Tak semua mungkin mengenal seluruh dari tiga nama yang dipilih Jokowi.
Berikut, profil tiga orang yang bakal memperkuat lembaga antirasuah itu.
1. Taufiequrachman Ruki
Taufiequrachman diketahui sebagai seorang mantan polisi berpangkat Irjen Pol. Dia lahir di Rangkasbitung 18 Mei 1946. Lulusan sarjana hukum Universitas 17 Agustus 1945 itu lulus dari Akademi Kepolisian (Akpol) pada 1971.
Sebelum lulus dari Akpol, pada 1970 ia pernah menjadi Komandan Peleton Taruna Akpol. Dia juga sempat menjadi Kepala Kepolisian Sektor Kelari Polres Karawang pada 1974-1975. Yang kemudian menjabat sebagai Sekretaris Direktorat Lalu Lintas polda Jabar pada 1992.
Usai itu, Taufiequrachman merubah haluannya. Ia tak lagi bekerja di kepolisian. Pada 1992-2001 dia menjadi Anggota DPR RI yang kemudian pada 1999-2001 menjadi Anggota MPR RI. Dia juga menjadi pemimpin pertama KPK periode 2003-2007.
Sejumlah penghargaan pernah didapat yakni: Satya Lencana Kesetiaan VIII, XIV, XXIV serta Bintang Bhayangkara Narariya dan Pratama.
2. Indriyanto Seno Adji
Prof Dr Indriyanto Seno Adji SH, MH, adalah putra dari Prof. Oemar Seno Adji yang merupakan mantan Ketua Mahkamah Agung. Guru Besar Hukum Pidana Universitas Indonesia itu cukup dekat dengan KPK.
Dia penah dimintai pendapat sebagai saksi ahli oleh kepolisian dalam gelar perkara tim penyidik saat hendak menentukan status tersangka dua mantan Pimpinan KPK Chandra M Hamzah dan Bibit Samad Rianto dalam kasus dugaan penyalahgunaan wewenang penetapan status tersangka Susno Duadji.

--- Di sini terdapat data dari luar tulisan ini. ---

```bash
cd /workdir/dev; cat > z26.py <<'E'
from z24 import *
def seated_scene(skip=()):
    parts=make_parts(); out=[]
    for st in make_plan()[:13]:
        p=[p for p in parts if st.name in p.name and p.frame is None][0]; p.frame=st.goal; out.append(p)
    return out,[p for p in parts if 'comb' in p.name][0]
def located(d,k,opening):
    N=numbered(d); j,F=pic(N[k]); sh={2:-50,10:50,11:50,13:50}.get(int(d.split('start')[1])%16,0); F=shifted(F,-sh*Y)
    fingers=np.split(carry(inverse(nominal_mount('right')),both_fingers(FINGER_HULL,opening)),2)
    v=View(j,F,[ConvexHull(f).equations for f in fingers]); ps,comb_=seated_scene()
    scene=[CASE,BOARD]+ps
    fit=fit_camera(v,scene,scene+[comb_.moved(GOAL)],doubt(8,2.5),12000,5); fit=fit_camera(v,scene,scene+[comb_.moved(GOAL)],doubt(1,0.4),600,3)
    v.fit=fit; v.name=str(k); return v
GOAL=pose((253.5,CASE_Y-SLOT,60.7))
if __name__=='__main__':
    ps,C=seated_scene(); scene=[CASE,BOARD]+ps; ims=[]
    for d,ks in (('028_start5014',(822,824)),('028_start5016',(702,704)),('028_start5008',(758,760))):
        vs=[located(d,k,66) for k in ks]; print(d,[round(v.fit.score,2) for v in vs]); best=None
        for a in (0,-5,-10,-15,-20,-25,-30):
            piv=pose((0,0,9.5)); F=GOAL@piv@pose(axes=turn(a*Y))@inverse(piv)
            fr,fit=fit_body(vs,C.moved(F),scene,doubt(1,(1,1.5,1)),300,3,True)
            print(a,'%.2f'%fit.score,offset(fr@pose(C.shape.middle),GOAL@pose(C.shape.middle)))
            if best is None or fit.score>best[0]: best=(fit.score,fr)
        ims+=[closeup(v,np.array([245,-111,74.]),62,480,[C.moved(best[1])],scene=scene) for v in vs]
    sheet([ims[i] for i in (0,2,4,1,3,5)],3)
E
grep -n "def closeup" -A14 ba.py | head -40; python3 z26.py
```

Pengacara di Kantor Advokat Oemar Seno Adji juga pernah disebut-sebut terkait dengan kasus Bank Century. Mantan Kabareskrim Mabes Polri Komjen Pol Susno Duadji sempat menyebut nama Indriyanto Seno Adji sebagai pengacara dua pemegang saham pengendali Bank Century, Rafat dan Hesyam.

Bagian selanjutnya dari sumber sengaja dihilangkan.